There are known phosphorite ore deposits near Mstsislaw, and in Labkovičy (Krychaw Raion) in eastern Belarus (Mogilev Region). They contain over 400 million tonnes of phosphorites (prognosed reserves: C_{1} and C_{2} categories). Two lesser deposits are known in Brest Region with prognosed reserves of 95 million tonnes. None of the deposits are used.

===Fossil fuels===
Due to the Belarus' high level of marshiness, it is very rich in peat. 9,191 peat deposits are known, totalling 5.7 billion tonnes of overall reserves. Before land improvement projects began in 20th century, peat covered 14% of Belarus. Although the country has no deposits of high-ranked coal, the amount of lower-ranked lignite is estimated at 553 million tonnes. Its average heat content is 25.2 MJ/kg. The amount of oil shale in southern Belarus is estimated at 8.8 billion tonnes with 3.6 billion in the Lyuban (Любанскае, Любанское) and Turaŭ (Тураўскае, Туровское) deposits alone. Oil shale lies at a depth of 66–600 m and deeper. The layer thickness of oil shale deposits is usually 0.1–3.7 m, and the average heat content is 6.7 MJ/kg. Belarusian oil shale was formed in Late Devonian and Early Carboniferous periods.

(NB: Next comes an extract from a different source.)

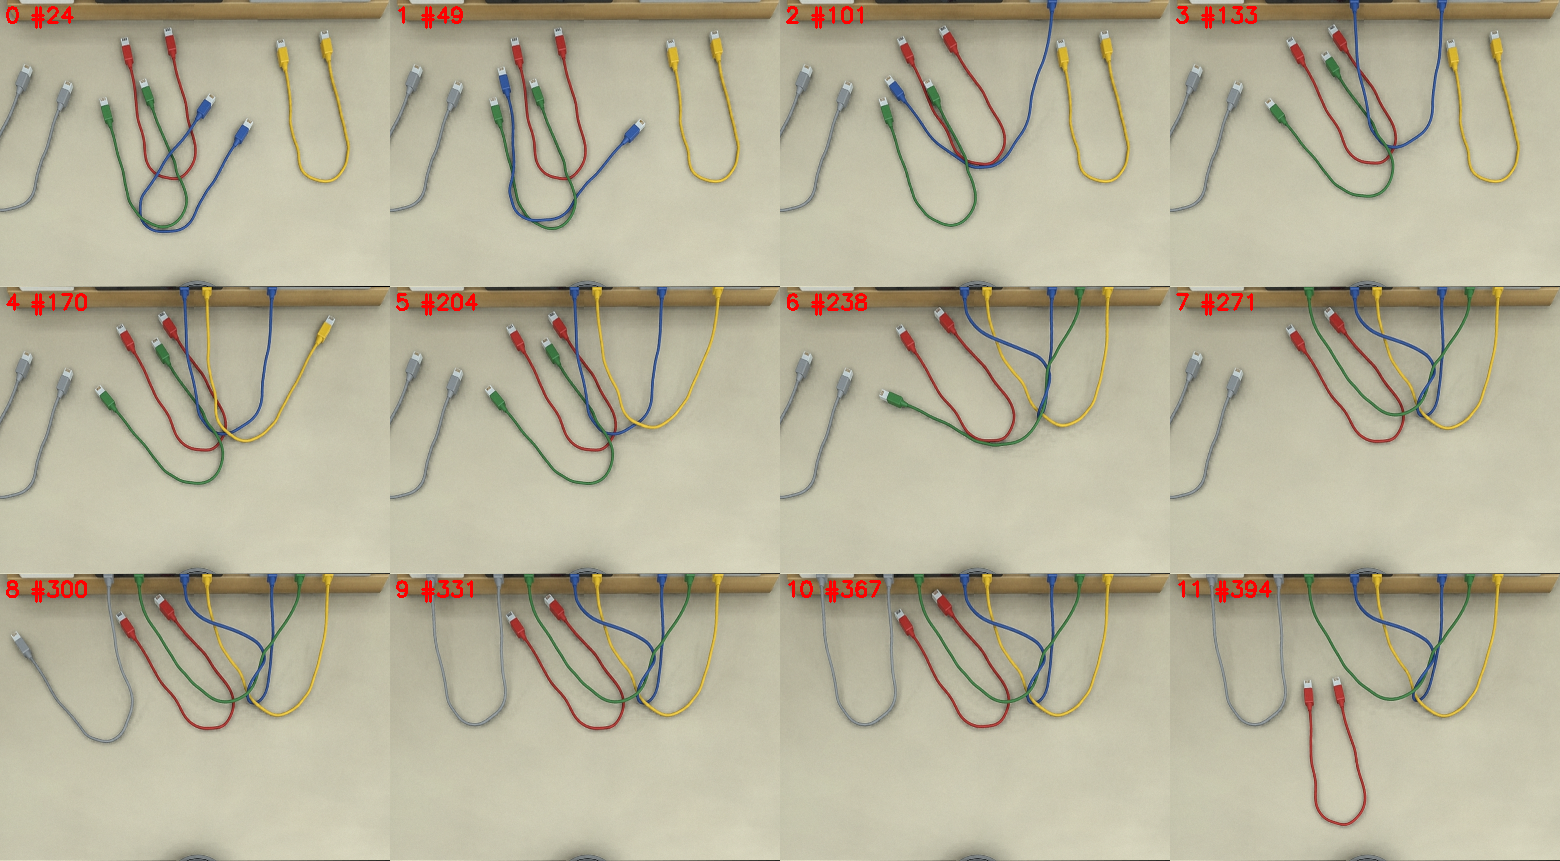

The southeastern part of Belarus has many small oil fields. The first oil deposit was discovered near Rechytsa in 1964. Belarus extracts about 1.8 million tonnes of oil per year, which provides 17–18% of country's needs (2004). Oil is usually found in the Late Devonian sediments and is frequently connected with salt layers, but two deposits are situated among the Late Proterozoic sediments.

===Metals===
Belarus has two big iron deposits – Akolaŭskaje (Okolovskoye; in Stowbtsy Raion), with 175 million tonnes of ore, and Navasiolkaŭskaje (Novosyolkovskoye; in Karelichy District), but neither is used. The Akolaŭskaje deposit lies 235–338 m under the surface with 24.5% of iron (Fe^{2+}, Fe^{3+}) in ore. The share of iron in ores from Navasiolkaŭskaje deposit varies from 16–52%. Ores from the latter deposit have significant amounts of titanium (up to 7% of TiO_{2}) and vanadium (up to 0.16% of V_{2}O_{5}). Several small deposits (ore occurrences) of copper (chalcopyrite, other copper-containing minerals and native copper) and aluminium (boxite-dawsonite) are known. Small deposits of rare earth elements are known in central and southern parts of the country, the biggest being Dyjabazavaye (Diabazovoye; in Zhytkavichy Raion), containing beryllium and rare earth elements.

===Other minerals===
Many marl and chalk deposits are mined, with large amounts being used to produce cement in Krychaw, Kastsyukovichy and Vawkavysk. Two large deposits of freestone are mined – in Mikashevichy (Luninets District) and in Hluškavičy (Lyelchytsy District). All Belarusian glassworks and brickworks use local sand and clay respectively. The biggest dolomite deposit is located near Vitebsk.

==Land use==
- Land use
- Arable land: 27.21%
- Permanent crops: 0.59%
- Other: 72.19% (2012)
- Irrigated land
 1,150 km^{2} (2003)
- Total renewable water resources
 58 km^{3} (2011)
- Freshwater withdrawal (domestic/industrial/agricultural)
 Total: 4.34 km^{3}/yr (32%/65%/3%)
 Per capita: 435.4 m^{3}/yr (200p)
- Water resources
 About 10,800 rivers and streams, with the total length of 91,000 km, and about 11,000 lakes, including 470 lakes with an area exceeding 0.5 km^{2} each. Lake Narach is the largest lake (79.2 km^{2}, the deepest point about 25 m). Significant amounts of swampy area, notably in the Polesie region.